New Green Day is a NCTE Notable Book in Poetry, a Publishers Weekly Best Book of the Year, and a Junior Library Guild Selection. Portis is the author of many books for children, including Not a Box, a New York Times Best Illustrated Book.
On Being Woke
Woke: A Young Poet’s Call to Justice (Roaring Brook Press 2020) is a collection of poems edited by Mahogany L. Browne, a Cave Canem, Poets House, and Serenbe Focus Fellow alum whose books include Swag and #Dear Twitter: Love Letters Hashed Out Online in 140 Characters or Less. The book’s purpose is to inspire kids to stay woke and become a new generation of activists. Contributing poets are Elizabeth Acevedo, the New York Times bestselling author of With the Fire on High and National Book Award-winning novel The Poet X and Olivia Gatwood, who has received national recognition for her poetry and writing workshops. Woke is illustrated by artist, designer, and photographer Theodore Taylor III, with a foreword by New York Times bestselling author, and Newbery Award Honoree, Jason Reynolds.

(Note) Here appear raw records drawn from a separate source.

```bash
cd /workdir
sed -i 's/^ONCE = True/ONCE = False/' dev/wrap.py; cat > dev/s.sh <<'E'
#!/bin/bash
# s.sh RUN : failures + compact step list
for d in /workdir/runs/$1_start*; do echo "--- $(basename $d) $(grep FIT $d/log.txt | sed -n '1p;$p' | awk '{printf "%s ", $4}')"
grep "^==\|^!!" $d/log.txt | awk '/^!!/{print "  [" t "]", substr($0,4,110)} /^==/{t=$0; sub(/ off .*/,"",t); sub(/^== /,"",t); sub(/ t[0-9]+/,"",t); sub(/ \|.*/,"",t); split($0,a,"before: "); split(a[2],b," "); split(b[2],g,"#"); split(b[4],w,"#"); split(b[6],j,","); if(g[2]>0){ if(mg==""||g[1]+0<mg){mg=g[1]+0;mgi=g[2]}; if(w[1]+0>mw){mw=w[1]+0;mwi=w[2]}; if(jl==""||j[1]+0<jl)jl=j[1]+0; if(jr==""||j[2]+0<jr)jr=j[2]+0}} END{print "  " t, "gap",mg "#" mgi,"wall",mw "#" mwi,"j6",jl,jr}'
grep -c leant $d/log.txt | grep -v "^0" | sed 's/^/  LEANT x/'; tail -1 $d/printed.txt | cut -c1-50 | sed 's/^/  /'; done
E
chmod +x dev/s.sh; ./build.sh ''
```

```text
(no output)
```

Vogue says, “This collection of poems by women of color covers topics relating to social justice, activism, discrimination and empathy, focusing on the need to speak out and inspiring middle-graders.”
Walt’s World
Given my first Classic Comic reading of Walt Whitman, it was nice to see the continuum of poetry reaching from the 19th century to August 2021 in The World Below the Brine (Creative Editions), with illustrations by James Christopher Carroll. The poem was first published in 1860 in the group “Sea-Shore Memories,” later included in “Sea Drift” in the 1881 edition of Leaves of Grass. Using a single stanza format, Whitman pictures life within the ocean: “Different colors, pale gray and green, purple, white, and gold, the play of light through the water.” Carroll’s other picture books include A Song, also published by Creative Editions.
Classics
Any time I want to revisit the days when poetry and songs and stories came together in tales like Cinderella, Little Red Riding Hood, and Jack and the Beanstalk, I pick up The All About Story Book (Cupples & Leon 1927) with illustrations by John B. Gruelle. Some other classics of the genre that come to mind are Robert Louis Stevenson’s A Child’s Garden of Verses with the Jessie Wilcox Smith illustrations and Rudyard Kipling’s Just So Stories, strikingly illustrated by the author himself.